TRAITEMENT DES TROUBLES SALIVAIRES Les troubles salivaires affectent plus de 20 p. 100 des patients atteints de SLA (Rose 1987). Ils sont à l’origine d’inconfort, d’importantes répercussions sociales et exposent le patient à un risque d’inhalation. Dans la SLA, ces troubles salivaires sont le fait de modifications de consistance salivaire, de troubles de la posture céphalique, d’un défaut d’occlusion des lèvres et surtout de troubles de la déglutition. Par contre, le débit salivaire est le plus souvent diminué.
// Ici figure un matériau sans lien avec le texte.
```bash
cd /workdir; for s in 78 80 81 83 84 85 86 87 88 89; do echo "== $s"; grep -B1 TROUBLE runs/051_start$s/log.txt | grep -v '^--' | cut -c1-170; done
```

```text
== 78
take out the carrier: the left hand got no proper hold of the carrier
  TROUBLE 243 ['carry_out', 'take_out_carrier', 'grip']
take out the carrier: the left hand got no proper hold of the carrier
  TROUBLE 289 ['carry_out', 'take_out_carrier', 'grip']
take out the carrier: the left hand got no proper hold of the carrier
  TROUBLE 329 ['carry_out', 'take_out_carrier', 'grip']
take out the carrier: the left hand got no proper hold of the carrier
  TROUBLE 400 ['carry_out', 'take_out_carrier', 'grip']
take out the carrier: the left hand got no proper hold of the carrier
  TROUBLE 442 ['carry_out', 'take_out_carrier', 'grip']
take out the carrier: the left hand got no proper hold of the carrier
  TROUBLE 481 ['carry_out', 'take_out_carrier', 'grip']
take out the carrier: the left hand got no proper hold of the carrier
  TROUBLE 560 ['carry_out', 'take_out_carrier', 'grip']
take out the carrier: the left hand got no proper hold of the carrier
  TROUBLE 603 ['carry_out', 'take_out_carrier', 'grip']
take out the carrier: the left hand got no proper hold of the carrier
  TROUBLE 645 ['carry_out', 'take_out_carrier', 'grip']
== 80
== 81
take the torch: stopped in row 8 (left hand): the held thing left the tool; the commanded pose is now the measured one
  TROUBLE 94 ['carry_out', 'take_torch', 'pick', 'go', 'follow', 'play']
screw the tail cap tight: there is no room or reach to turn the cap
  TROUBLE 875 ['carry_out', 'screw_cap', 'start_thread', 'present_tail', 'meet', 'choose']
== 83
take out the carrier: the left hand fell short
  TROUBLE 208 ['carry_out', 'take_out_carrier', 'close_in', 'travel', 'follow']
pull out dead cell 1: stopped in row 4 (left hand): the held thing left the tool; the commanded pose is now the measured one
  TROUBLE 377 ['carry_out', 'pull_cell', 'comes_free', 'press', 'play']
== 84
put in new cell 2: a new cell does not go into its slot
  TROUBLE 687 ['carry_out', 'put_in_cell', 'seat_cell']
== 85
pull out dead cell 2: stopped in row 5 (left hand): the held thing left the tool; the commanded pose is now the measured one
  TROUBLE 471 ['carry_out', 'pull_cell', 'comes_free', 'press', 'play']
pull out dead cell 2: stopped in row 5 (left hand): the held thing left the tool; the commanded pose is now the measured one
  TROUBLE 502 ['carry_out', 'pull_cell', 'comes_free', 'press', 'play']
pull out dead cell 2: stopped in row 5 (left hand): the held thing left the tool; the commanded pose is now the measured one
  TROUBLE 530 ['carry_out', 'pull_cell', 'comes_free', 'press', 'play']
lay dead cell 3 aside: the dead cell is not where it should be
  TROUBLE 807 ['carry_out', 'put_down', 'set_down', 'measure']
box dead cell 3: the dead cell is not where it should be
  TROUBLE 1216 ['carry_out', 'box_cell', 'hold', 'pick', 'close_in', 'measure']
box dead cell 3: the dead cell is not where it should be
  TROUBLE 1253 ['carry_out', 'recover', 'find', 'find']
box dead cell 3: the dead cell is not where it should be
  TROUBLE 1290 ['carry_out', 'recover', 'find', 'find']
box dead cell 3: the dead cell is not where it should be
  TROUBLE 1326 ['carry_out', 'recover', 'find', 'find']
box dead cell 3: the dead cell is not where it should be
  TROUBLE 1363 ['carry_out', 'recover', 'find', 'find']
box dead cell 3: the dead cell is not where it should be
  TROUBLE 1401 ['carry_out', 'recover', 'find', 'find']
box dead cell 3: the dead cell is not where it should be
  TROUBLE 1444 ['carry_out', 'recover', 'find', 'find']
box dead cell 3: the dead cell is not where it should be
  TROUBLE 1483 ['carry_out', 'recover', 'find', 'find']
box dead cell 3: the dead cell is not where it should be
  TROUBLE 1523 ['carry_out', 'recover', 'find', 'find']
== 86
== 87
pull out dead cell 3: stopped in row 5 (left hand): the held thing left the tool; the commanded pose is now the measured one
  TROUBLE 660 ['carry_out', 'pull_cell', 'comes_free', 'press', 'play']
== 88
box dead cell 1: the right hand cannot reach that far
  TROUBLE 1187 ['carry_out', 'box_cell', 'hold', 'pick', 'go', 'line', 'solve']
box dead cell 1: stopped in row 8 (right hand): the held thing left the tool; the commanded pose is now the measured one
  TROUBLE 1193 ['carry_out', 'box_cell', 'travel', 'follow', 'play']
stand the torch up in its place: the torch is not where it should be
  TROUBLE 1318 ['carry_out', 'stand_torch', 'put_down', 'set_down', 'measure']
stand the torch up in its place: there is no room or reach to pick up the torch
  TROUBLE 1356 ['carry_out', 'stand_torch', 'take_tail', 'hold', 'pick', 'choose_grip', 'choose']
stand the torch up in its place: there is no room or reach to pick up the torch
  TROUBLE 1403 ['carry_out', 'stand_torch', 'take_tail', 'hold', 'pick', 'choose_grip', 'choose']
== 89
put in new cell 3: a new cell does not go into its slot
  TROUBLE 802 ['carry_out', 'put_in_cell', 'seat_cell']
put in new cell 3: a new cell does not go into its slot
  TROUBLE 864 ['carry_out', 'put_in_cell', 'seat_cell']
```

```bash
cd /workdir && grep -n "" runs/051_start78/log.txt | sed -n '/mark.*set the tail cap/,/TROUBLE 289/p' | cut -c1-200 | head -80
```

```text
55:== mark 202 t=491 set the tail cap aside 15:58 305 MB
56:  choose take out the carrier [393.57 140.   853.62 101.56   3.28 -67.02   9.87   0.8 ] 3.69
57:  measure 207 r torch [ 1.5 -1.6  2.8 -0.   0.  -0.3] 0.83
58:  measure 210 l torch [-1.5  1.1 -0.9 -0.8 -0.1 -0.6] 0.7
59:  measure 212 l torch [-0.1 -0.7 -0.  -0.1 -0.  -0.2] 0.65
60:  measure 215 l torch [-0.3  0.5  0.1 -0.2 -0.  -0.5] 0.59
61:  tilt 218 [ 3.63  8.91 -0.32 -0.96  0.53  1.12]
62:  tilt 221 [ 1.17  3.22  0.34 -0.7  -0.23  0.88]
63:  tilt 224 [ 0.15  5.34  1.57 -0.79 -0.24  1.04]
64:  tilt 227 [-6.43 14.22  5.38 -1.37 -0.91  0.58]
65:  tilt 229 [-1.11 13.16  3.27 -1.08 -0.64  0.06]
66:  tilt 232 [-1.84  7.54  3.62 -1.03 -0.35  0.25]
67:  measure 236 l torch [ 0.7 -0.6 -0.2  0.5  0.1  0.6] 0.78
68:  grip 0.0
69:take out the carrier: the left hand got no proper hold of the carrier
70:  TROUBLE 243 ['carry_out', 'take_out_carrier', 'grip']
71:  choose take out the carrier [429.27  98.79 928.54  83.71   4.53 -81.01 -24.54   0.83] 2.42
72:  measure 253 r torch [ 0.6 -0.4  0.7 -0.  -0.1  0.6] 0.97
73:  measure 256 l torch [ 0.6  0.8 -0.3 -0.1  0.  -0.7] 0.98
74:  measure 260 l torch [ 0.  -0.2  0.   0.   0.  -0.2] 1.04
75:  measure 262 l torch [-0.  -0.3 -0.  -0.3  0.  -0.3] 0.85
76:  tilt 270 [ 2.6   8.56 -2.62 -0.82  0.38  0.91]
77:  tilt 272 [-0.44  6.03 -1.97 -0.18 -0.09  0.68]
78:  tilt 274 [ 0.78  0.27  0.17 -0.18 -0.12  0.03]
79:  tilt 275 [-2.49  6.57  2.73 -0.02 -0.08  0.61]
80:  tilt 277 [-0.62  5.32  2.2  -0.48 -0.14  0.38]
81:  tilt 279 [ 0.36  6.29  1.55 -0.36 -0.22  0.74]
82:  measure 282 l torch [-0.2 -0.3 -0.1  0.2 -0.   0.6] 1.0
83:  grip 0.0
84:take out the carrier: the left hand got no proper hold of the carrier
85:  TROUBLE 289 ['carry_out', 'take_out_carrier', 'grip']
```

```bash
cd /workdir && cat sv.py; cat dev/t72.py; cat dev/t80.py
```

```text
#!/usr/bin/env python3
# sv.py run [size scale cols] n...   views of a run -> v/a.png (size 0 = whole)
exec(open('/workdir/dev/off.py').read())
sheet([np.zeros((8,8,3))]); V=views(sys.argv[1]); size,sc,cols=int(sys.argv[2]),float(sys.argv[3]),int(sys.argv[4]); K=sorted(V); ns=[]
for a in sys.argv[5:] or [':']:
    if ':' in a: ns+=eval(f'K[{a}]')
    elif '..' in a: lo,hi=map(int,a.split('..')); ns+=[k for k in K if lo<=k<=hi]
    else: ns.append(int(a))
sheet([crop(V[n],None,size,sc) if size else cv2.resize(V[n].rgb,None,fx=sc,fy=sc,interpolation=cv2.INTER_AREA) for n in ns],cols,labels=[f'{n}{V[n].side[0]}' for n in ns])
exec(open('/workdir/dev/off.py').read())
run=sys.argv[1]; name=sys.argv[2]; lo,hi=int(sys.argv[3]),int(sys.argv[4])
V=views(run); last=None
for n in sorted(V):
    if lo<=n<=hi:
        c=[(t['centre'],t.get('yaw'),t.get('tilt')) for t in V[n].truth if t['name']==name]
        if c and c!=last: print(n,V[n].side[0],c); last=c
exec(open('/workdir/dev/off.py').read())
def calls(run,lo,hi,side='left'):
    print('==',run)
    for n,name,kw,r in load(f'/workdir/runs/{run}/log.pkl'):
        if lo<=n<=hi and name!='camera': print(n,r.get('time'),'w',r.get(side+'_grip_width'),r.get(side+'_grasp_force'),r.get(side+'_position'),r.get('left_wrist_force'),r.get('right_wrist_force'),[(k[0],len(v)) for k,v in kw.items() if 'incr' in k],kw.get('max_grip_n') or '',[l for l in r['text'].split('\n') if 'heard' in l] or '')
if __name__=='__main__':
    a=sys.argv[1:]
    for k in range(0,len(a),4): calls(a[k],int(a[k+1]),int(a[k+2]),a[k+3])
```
Traitements des hypersialorrhées par voie générale La salivation étant principalement contrôlée par l’innervation parasympathique, ces sécrétions peuvent être diminuées par des traitements anticholinergiques bloquant de façon réversible les récepteurs muscariniques. Aucune étude randomisée contrôlée n’a été réalisée dans la SLA. Ainsi, bien que l’amitriptyline soit le traitement le plus couramment utilisé, il n’a été évalué que dans une étude de niveau 4 réalisée chez des patients présentant une hypersalivation induite par la clozapine (Copp et al. 1991). De même, le trihexylphenidyl tend à montrer une action similaire dans ce type d’hypersalivation iatrogène (Spivak et al. 1997). Les seules études randomisées ont été menées chez les patients présentant une infirmité motrice cérébrale ou une maladie de Parkinson. Trois molécules anticholinergiques ont été évaluées dans des études randomisées: la benztropine, le glycopyrrolate et la scopolamine. La benztropine a démontré un effet significatif à des posologies moyennes de 3,8 mg/j avec un taux de réponse au traitement de 70 p. 100 (niveau 1). Les principaux effets latéraux étaient une irritabilité et une sècheresse buccale excessive (Camp-Bruno 1989). Le glycopyrrolate bénéficie d’un haut niveau de preuve à des posologies quotidiennes de 5,4 à 24 mg en nébulisation ou par voie intraveineuse (Mier et al. 2000). Il présente une action très significative y compris dans les formes sévères. Ses effets secondaires sont modérés, dominés par quelques modifications du comportement, des problèmes de constipation ou de rétention urinaire. Enfin, la scopolamine appliquée par voie transdermique a fait l’objet de
2 essais de niveau 4 incluant quelques patients atteints de SLA (Talmi et al. 1989, 1990). L’efficacité du traitement était jugée seulement de façon subjective avec un taux de réponse variant de 31 à 60 p. 100 selon les études. Le traitement était bien toléré en dehors de prurit sur le site du patch, d’une dilatation pupillaire et d’une asthénie. Le glycopyrrolate semble donc présenter le profil de tolérance et d’efficacité le plus favorable probablement en raison d’une durée d’action prolongée et de l’absence de passage de la barrière hémato-encéphalique (Tscheng et al. 2002). Cependant, seule la scopolamine est actuellement disponible en France. Pour les patients présentant des contre-indications aux anticholinergiques, une étude de niveau 2 a évalué de façon prospective la clonidine (0,15 mg/j) chez une population de 32 patients parkinsoniens sur une de durée de 3 mois (Serrano-Duenas 2003). L’hypersalivation était diminuée significativement à 1 mois et 3 mois. La tolérance étant globalement bonne, la clonidine peut représenter une alternative thérapeutique aux anticholinergiques.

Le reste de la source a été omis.